Is there a binary classifier?

Hello. I’ve used OTB quite a few times using LargeScaleMeanShift along with TrainVectorClassifier and Vector Classifier Tools.

When I have done this previously I have created outputs with multiple different land cover types.

However now I am looking into carrying out a classification whereby I only need to output one class.

I was wondering in order to save time with creating training data whether there is an option where I only need the input of the class I am interested in and then only that class will be identified (without requiring training for the other landcover classes).

Is there some kind of binary classifier or other option where I can do this?


If I understand well, you want to create a mask (one versus all) to identify one specific land cover. But you would like to use a pre-trained multi-class classifier and filter the right class, is that right ?

Depending on the data you use (optical images ? which bands ?) and the class you want to detect, you would better train a new model to obtain that mask.

Otherwise, you could also filter the output of your multi-class mask, but I think working on a simpler and more robuste “one-versus-all” classifier would give better results.

OTB provides very classic supervised learning algorithms and they can perform either multi-class or single-class classification tasks.

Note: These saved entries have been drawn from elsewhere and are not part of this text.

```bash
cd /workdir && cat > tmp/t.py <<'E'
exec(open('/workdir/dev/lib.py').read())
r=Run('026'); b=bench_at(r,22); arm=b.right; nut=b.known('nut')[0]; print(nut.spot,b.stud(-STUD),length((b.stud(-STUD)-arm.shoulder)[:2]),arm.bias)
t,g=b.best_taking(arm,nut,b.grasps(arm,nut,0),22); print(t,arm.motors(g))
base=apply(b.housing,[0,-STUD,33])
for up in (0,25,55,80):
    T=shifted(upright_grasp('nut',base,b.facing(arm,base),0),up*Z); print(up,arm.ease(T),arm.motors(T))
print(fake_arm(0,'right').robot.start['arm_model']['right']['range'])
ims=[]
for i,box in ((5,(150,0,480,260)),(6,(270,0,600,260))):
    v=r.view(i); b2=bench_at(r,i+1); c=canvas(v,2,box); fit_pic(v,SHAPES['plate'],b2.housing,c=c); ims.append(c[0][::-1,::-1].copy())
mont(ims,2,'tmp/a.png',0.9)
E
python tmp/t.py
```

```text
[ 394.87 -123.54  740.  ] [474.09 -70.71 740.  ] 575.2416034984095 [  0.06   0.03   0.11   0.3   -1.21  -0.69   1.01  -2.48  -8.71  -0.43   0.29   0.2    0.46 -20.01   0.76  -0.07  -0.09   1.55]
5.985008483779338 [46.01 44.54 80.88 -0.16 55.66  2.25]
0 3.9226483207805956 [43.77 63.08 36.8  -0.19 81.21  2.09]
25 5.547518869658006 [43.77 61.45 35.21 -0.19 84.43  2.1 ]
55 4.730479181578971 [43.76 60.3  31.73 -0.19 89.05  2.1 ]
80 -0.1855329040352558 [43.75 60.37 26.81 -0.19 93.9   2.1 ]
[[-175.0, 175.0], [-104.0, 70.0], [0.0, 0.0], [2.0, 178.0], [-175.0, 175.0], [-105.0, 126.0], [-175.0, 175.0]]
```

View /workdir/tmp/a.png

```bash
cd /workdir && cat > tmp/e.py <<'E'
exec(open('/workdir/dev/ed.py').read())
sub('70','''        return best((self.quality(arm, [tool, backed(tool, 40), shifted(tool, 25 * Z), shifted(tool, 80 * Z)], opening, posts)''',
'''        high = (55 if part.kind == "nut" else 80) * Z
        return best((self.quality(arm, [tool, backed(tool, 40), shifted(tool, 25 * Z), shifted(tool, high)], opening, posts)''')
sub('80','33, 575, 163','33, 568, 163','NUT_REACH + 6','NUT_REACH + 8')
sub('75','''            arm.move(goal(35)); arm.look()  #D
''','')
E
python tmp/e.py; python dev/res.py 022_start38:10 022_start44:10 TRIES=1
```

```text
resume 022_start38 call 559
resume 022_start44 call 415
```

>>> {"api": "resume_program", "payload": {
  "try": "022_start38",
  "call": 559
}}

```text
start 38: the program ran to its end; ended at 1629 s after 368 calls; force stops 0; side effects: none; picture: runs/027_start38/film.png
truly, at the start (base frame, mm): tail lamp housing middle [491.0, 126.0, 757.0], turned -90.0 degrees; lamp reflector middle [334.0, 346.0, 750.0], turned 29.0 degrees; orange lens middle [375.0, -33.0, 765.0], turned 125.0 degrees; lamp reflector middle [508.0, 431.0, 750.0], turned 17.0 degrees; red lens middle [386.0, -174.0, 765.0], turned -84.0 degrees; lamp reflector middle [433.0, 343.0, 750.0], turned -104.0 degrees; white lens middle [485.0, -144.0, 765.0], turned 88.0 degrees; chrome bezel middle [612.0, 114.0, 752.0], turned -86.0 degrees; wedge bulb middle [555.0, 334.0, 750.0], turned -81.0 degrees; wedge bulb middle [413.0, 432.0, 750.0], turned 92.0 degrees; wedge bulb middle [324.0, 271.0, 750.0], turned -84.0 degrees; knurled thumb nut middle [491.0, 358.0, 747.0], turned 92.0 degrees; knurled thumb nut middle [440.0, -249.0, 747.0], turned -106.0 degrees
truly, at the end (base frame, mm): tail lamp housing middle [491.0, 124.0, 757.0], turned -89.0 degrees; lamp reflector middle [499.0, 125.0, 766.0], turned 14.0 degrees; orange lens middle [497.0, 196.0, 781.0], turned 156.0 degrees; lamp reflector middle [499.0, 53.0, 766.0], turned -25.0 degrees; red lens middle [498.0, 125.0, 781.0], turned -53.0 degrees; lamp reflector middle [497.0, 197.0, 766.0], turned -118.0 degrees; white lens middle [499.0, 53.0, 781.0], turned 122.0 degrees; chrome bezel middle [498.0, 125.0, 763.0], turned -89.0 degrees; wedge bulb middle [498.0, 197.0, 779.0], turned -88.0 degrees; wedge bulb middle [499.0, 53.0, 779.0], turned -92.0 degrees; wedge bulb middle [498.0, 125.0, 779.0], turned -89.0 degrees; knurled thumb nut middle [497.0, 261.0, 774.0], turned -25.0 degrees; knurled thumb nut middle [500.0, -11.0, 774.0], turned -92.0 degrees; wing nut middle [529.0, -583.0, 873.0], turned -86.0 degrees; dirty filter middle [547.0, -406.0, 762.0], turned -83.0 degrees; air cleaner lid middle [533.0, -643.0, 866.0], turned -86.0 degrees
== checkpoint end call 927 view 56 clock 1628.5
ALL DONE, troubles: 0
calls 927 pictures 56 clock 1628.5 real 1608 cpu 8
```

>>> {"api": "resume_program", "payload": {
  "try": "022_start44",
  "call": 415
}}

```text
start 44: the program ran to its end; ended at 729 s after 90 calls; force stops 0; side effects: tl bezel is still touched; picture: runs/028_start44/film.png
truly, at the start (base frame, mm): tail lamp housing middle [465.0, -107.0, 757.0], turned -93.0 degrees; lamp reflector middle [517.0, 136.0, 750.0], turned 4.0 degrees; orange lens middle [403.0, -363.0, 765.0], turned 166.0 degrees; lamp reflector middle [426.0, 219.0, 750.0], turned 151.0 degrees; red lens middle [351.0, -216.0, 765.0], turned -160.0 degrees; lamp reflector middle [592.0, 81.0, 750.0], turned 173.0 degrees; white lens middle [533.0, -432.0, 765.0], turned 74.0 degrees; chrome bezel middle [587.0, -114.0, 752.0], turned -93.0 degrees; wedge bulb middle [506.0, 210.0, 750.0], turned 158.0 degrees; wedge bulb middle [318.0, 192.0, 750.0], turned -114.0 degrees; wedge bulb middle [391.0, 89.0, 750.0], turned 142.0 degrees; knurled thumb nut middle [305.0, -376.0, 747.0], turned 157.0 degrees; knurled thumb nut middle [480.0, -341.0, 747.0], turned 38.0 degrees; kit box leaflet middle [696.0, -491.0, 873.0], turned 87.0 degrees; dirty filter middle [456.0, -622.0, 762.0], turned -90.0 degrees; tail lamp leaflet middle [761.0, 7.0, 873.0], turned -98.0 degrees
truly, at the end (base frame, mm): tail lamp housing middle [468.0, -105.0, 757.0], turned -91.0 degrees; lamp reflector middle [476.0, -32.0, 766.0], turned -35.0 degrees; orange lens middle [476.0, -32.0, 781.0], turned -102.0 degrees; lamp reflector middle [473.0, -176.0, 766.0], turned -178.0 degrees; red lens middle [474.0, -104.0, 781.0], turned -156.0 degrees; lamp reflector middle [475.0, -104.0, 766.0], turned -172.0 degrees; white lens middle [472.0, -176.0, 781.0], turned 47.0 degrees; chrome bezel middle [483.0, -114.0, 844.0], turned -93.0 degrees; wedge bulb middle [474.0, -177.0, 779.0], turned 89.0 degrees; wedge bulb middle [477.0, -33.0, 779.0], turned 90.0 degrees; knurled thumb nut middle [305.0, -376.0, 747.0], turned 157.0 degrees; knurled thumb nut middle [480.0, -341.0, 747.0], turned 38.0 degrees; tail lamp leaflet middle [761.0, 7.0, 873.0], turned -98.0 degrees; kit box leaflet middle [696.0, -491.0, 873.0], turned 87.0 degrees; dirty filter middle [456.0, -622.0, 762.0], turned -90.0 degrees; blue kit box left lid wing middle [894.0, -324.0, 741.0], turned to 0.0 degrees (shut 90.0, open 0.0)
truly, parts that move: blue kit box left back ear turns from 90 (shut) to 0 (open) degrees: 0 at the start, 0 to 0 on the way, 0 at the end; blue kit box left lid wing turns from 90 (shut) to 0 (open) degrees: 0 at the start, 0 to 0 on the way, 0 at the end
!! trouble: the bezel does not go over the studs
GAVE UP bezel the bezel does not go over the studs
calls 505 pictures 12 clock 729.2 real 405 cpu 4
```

Do not hesitate to give more context !

Best regards,


Hello Yannick. I’m basically trying to map areas of a specific type of vegetation using Sentinel 2 imagery. Previously I have carried out land cover classifications whereby I have identified all the different land cover types in my area of interest and classified all of them.

I now have a requirement whereby I only need to map one land cover type. My idea to save time was to see if there is an algorithm that will accept only one training class as input and then will separate that class out from the rest of the image. The reason for this is I thought I could save time with creating training samples for one class only rather than include the other classes.

Is there an algorithm that does this?

Sorry for the delay…
Basically most machine learning classification algorithms can discriminate one or several classes, so you could adapt your pipeline by only learning your specific class and the background (all the other former classes).
But I’m not sure it’s the best solution, because sometimes it can be very tricky for a classifier to distinguish a very specific class (let’s say, evergreen forest) from all the other classes (let’s say shrublands+wet lands+grass+water+urban areas…). If you do so, I bet there will be many confusions between evergreen forest class and the other vegetation classes.
So if your first classification performs well, maybe you would better filter and extract the specific class from your land-cover map, instead of learning a new model.
If your specific class has a very distinctive spectral response (for instance, water versus main land has a very specific reflectance in Near Infrared bands), then you can try to train a single class classifier.

Hope that helps ! Best regards,


Thanks for the clarification. I think I will stick to the usual way of doing it.